The U.S. Postal Service will reduce the 15 percent magazine rate increase the agency filed with the Postal Rate Commission, Postmaster General William J. Henderson said.
Henderson — who is required by law to meet with the senate subcommittee every year to report on the health of the agency — also told subcommittee members this month that he supports nonprofit mailer legislation and that the agency is working hard to monitor sweepstakes mailings to make sure they are not duplicitous and in violation of the Deceptive Mail Prevention and Enforcement Act.
Sen. Thad Cochran, R-MS, chairman of the Senate Subcommittee on International Security, Proliferation and Federal Services, held the hearing.
Henderson said that he is committed to reversing the rate increase for magazine publishers from 15 percent to 8 percent, 9 percent or 10 percent. This was the first time Henderson said publicly he is committed to this goal.
While this is good news for direct marketers, Rita Cohen, vice president of economic and legislative analysis at the Magazine Publishers Association, Washington, is skeptical, especially since the USPS updated its test-year forecast July 7 at the request of the PRC. The USPS incorporated actual fiscal 1999 cost data into the rate case and updated its 2001 forecasts to reflect inflation and the recent increase in gasoline prices. This update added $560 million to the agency's overall costs.
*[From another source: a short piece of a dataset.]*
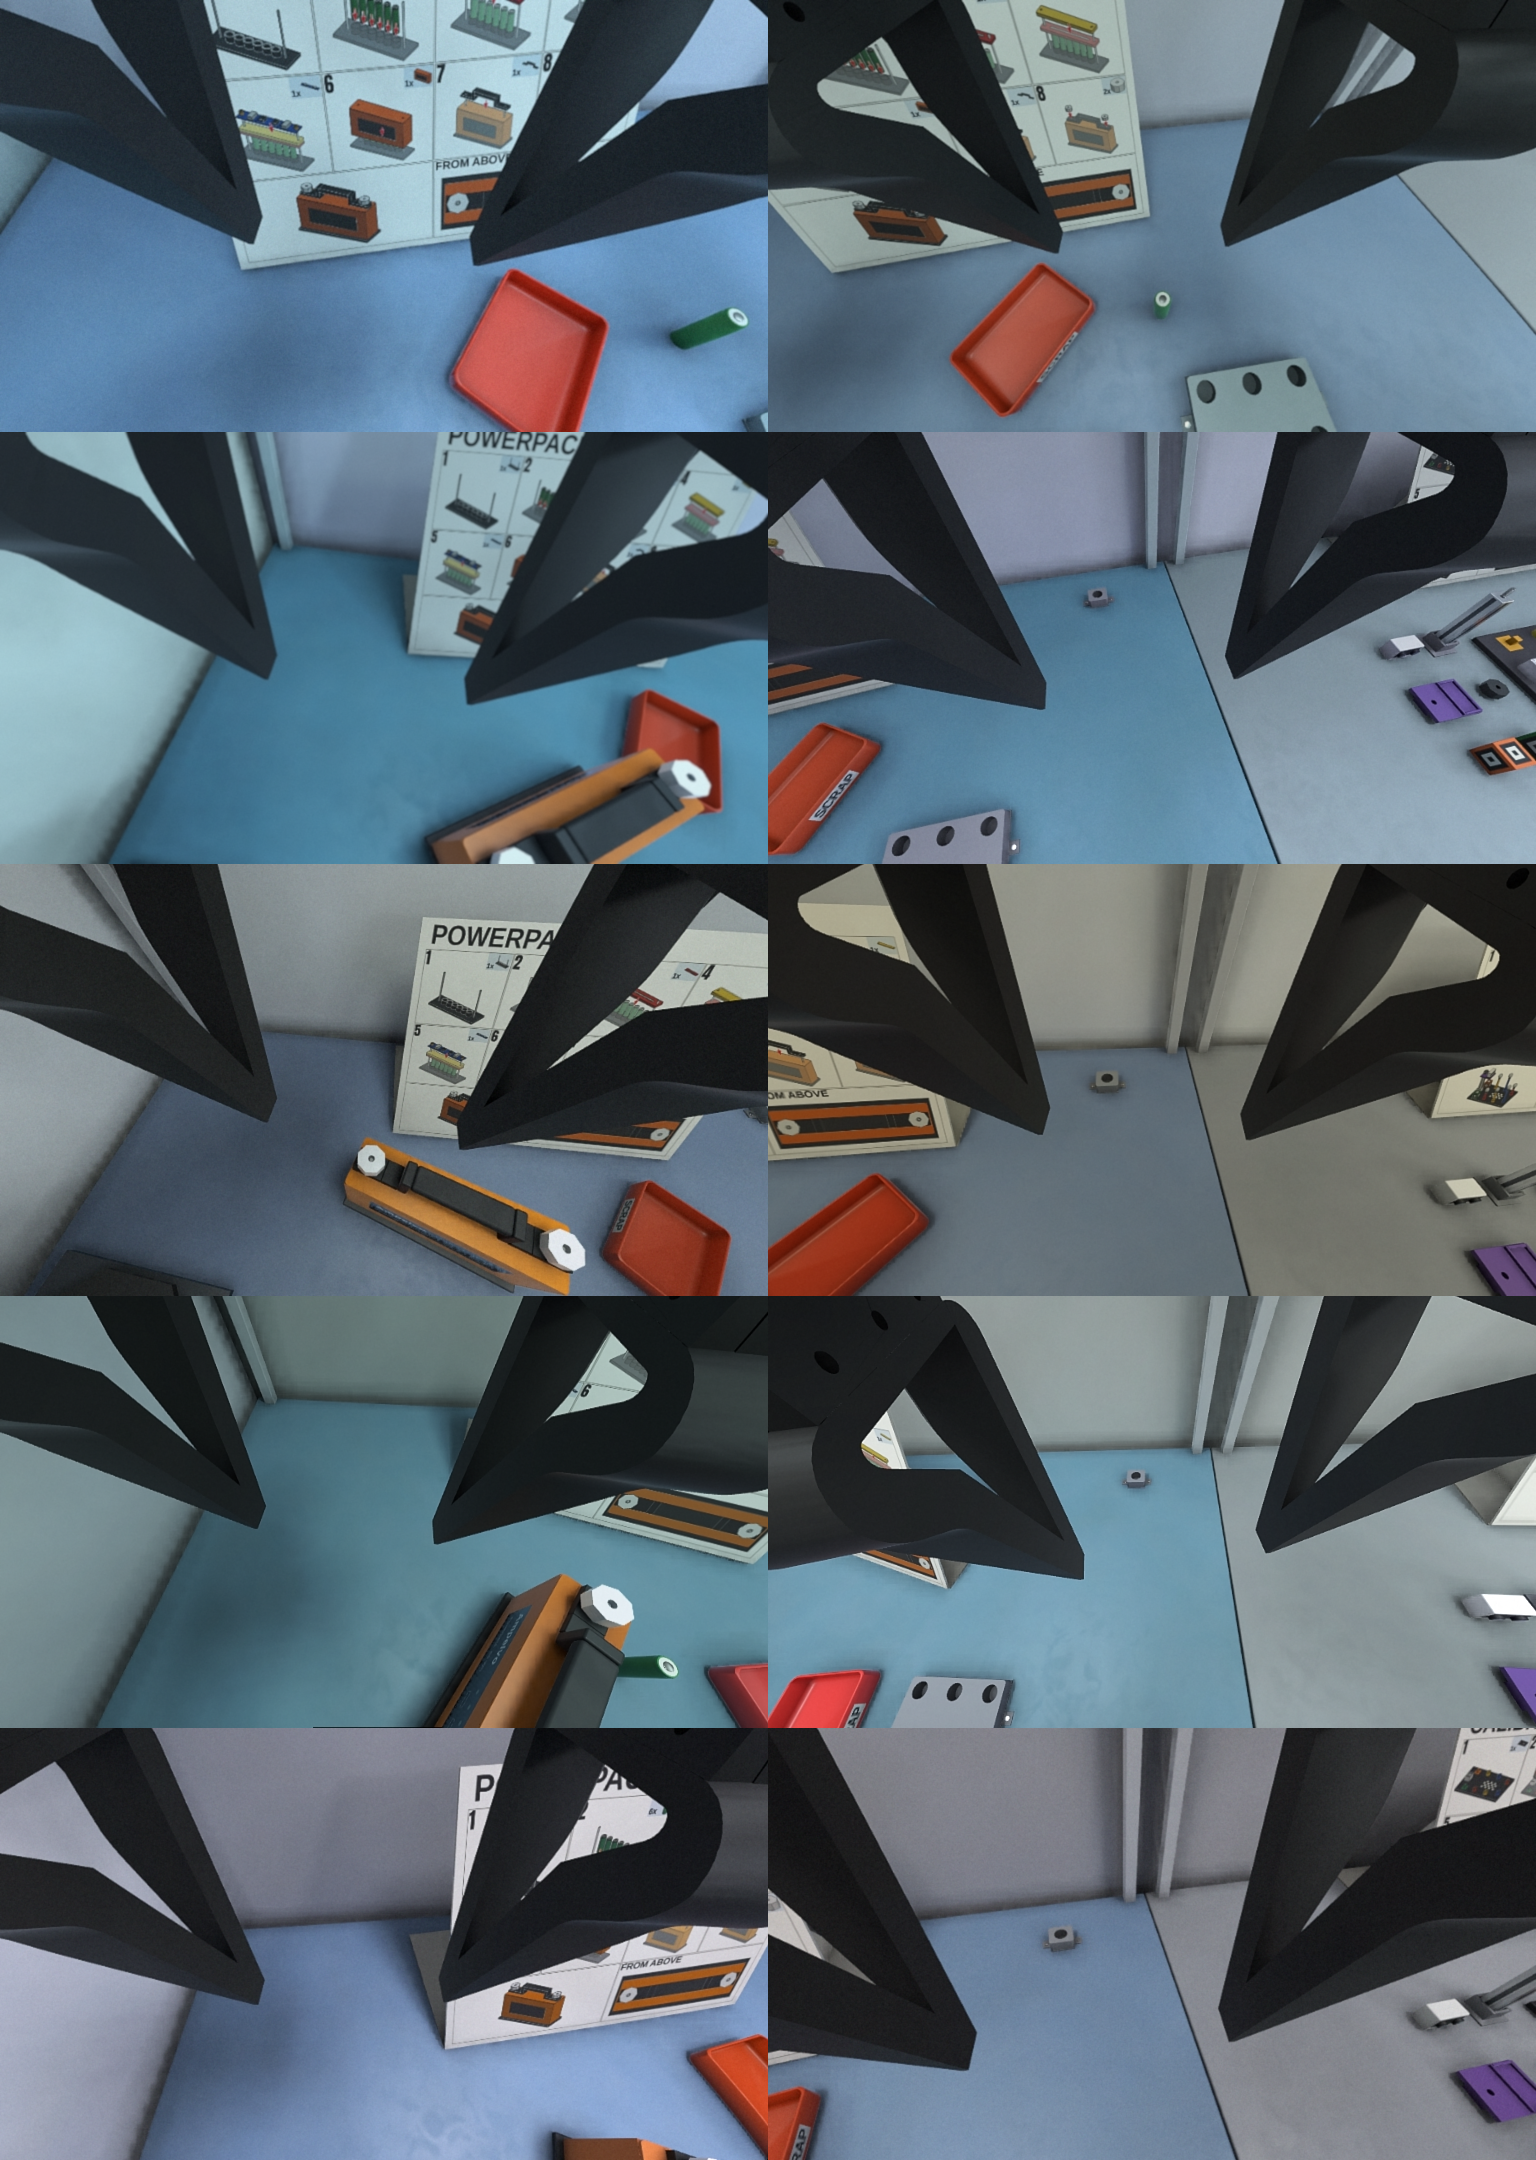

“Henderson has been saying consistently that he would find $150 million in a reduction [of the agency's revenue requirement] that would turn into single digits for us,” Cohen said. “But the USPS modified its filing in response to the commission asking them to update their numbers, and that, I think, will make it more challenging to reach a single-digit rate increase.”
Cohen, however, added, “We are still trying to work cooperatively with the postal service to identify what we can do to present to the commission that a single-digit increase will be enough.”
During the hearing, Henderson also demonstrated his support for S. 2686, a bill designed to improve the process of establishing postal rates for nonprofit and reduced-rate mailers by establishing a structured relationship between nonprofit and commercial postal rates. It was introduced last month by Cochran and Sen. Daniel K. Akaka, D-HI, the ranking minority member of the subcommittee.
When asked by Cochran if the changes in the law are appropriate to avoid unpredictable rate changes for nonprofits, and if Henderson supports the adoption of S. 2686, Henderson said “absolutely. We think it's essential to the health of nonprofits to pass that piece of legislation.”
Henderson also replied to a request from Sen. Carl Levin, D-MI, a member of the subcommittee, to track two sweepstakes mailings that he saw that he thought didn't meet the letter of the law. The mailings were solicitations from McCall's magazine and Reader's Digest. Henderson took the mailings and said he would check with the USPS' lawyers and get back to Levin's office as quickly as possible to make sure they were not illegal. He also said that since the law went into effect in April, the USPS has issued three subpoenas.
Finally, Henderson said that despite a prosperous economy, the agency faces a tough financial year ahead.
He said that while the USPS begins the century with the best performance, planning, technology and management systems in its history — combined with low inflation, high employment and the country's longest economic expansion — the latest revenue figures place the USPS more than $400 million short of its $100 million net income target for the year. In addition, he said, the agency has forecast a potential shortfall of $700 million to $800 million in total operating revenue for the year.
Henderson said that in order for the USPS to thrive in the future, the agency needs more pricing freedom; the ability to move products to the market faster; greater investment opportunities, as opposed to investing just in treasury notes and securities; an ability to negotiate with large customers; and management reform.